She waited 30 minutes for her son Biron to get out of his speech therapy class, three hours on the bus to get him from their small community in rural Ecuador to the class in Riobamba, and three years for him to finally say his first word, which she said beaming with pride, was “mama.”            

Biron was born with no roof in his mouth. This birth defect has made it very difficult for him to eat and drink throughout his life, and seriously stunted his linguistic development.

“I felt happy when he spoke and I saw that he was recovering.
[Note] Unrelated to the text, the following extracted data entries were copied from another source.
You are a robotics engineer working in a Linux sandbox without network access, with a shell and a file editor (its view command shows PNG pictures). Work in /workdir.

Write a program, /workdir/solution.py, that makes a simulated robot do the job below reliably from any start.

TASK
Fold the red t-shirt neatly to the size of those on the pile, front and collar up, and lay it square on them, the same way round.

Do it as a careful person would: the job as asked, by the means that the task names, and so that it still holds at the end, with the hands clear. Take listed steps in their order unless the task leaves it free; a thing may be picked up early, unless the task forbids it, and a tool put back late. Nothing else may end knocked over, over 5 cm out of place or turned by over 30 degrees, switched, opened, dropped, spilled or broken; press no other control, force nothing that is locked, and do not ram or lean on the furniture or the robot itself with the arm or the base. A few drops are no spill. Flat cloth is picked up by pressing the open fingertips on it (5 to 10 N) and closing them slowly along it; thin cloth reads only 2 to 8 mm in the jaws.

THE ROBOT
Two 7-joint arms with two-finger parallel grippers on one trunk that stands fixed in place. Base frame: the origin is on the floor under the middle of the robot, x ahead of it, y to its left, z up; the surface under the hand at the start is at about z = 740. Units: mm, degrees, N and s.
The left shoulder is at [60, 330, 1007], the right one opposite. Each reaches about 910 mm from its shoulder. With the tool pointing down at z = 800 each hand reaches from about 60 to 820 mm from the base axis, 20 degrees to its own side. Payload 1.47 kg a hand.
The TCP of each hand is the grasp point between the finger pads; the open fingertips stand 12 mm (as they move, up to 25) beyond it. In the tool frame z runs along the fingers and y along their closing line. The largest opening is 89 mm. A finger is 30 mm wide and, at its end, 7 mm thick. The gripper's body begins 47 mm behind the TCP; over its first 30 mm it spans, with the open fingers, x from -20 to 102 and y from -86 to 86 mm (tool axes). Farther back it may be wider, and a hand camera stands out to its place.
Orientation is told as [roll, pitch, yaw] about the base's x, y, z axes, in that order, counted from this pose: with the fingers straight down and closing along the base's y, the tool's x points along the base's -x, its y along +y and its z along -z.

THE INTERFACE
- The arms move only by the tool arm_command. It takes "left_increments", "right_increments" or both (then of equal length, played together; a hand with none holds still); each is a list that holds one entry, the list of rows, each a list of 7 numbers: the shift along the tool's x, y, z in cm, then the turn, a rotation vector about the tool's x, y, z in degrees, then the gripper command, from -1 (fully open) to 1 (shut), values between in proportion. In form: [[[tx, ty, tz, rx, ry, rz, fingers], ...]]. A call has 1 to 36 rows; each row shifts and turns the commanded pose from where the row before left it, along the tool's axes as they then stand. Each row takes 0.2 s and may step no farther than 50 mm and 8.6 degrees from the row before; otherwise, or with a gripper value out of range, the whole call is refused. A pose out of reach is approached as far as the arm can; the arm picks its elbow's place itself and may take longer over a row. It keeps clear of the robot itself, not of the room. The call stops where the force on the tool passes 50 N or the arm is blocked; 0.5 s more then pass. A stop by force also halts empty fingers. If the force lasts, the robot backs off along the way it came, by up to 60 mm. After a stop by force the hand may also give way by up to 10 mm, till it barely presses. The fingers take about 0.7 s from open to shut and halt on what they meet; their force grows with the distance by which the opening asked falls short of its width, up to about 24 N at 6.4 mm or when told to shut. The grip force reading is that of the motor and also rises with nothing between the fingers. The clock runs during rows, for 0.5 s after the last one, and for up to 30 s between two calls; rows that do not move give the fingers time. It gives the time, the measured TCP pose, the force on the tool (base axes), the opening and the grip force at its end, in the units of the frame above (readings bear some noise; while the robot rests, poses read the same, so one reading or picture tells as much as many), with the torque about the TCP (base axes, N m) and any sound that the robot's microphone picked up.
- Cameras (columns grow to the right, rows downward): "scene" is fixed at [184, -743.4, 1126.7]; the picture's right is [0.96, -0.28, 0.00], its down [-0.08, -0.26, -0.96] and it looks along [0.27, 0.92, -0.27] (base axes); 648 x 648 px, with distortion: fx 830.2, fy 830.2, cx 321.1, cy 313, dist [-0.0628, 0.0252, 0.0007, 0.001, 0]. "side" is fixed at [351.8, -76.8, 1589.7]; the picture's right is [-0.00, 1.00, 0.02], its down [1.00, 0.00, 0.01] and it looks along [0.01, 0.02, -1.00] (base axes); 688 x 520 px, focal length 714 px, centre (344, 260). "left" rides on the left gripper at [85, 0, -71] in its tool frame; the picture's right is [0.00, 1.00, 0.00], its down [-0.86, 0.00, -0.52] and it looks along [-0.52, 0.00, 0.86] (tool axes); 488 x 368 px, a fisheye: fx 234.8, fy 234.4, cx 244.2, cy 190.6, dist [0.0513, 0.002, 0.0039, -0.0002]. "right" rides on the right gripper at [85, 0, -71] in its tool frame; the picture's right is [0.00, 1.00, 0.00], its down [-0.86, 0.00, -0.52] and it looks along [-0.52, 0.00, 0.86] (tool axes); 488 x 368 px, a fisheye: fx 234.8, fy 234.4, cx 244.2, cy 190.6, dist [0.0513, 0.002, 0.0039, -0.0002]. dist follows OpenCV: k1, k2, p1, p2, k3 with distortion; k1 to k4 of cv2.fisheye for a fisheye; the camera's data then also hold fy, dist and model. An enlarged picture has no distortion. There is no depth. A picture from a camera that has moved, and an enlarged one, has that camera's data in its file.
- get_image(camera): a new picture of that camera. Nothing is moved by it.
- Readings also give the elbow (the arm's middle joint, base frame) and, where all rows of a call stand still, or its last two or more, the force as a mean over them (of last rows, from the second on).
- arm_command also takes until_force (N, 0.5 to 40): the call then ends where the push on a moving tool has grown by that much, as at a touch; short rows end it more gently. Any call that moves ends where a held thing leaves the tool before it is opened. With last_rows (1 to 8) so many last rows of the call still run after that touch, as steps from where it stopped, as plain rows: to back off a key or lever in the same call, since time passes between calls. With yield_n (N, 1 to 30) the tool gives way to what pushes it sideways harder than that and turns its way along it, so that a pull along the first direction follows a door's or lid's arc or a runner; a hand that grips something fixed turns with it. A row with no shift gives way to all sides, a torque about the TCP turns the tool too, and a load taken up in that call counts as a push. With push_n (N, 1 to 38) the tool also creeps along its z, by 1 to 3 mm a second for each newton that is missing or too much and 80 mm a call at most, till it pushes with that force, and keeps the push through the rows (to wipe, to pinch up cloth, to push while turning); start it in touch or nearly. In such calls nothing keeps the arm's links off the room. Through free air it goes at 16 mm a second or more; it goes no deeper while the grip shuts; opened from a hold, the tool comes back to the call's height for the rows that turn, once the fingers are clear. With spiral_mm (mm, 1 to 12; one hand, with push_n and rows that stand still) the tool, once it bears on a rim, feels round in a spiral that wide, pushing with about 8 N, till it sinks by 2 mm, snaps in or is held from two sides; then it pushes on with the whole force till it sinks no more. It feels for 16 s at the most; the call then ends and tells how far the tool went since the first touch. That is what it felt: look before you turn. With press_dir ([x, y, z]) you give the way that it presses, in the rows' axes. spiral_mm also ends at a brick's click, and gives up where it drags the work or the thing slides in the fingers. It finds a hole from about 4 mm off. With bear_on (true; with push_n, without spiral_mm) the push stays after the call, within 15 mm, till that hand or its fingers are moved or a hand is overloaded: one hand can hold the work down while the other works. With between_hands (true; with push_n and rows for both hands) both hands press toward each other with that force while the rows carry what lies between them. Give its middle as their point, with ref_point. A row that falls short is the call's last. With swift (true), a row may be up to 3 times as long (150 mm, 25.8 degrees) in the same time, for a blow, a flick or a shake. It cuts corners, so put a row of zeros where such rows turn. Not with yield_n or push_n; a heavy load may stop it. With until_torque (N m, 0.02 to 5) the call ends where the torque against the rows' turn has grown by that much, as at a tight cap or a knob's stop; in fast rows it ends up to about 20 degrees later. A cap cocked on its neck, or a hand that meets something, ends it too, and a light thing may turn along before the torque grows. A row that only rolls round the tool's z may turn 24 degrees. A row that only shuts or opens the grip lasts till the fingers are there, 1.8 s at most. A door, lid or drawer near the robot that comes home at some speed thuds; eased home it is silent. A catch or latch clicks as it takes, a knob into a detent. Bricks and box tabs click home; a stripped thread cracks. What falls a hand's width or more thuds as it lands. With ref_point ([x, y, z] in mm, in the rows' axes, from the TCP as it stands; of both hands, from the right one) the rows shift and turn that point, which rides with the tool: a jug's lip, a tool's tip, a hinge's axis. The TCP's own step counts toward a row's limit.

I felt like anything was possible, I asked god for him to recover and he is with the help of the foundation (MEDLIFE), thank god.”        

Elsa first realized something was wrong with Biron right after he was born, when he wasn’t able to breast feed normally. She tried feeding him powdered milk, an expensive thing to buy for a poor farming family, but still the milk would come out of his nose. She was never able to afford to take him to a doctor, or to figure out how to navigate Ecuador’s confusing public healthcare system on her own, but she eventually figured out how to feed him as an infant by plugging his nose and pouring powdered milk into his mouth.

  As he got older, when he would try and eat solid food, it would get stuck in his nose. At close to age 3 he still was not able to properly pronounce any word.

“I have many hopes for him, but sometimes because of money it isn’t a possibility. I want him to be able to speak well and be normal with other kids,” said Elsa, as she sat on a bench near a fountain in a plaza in Riobamba after speech therapy.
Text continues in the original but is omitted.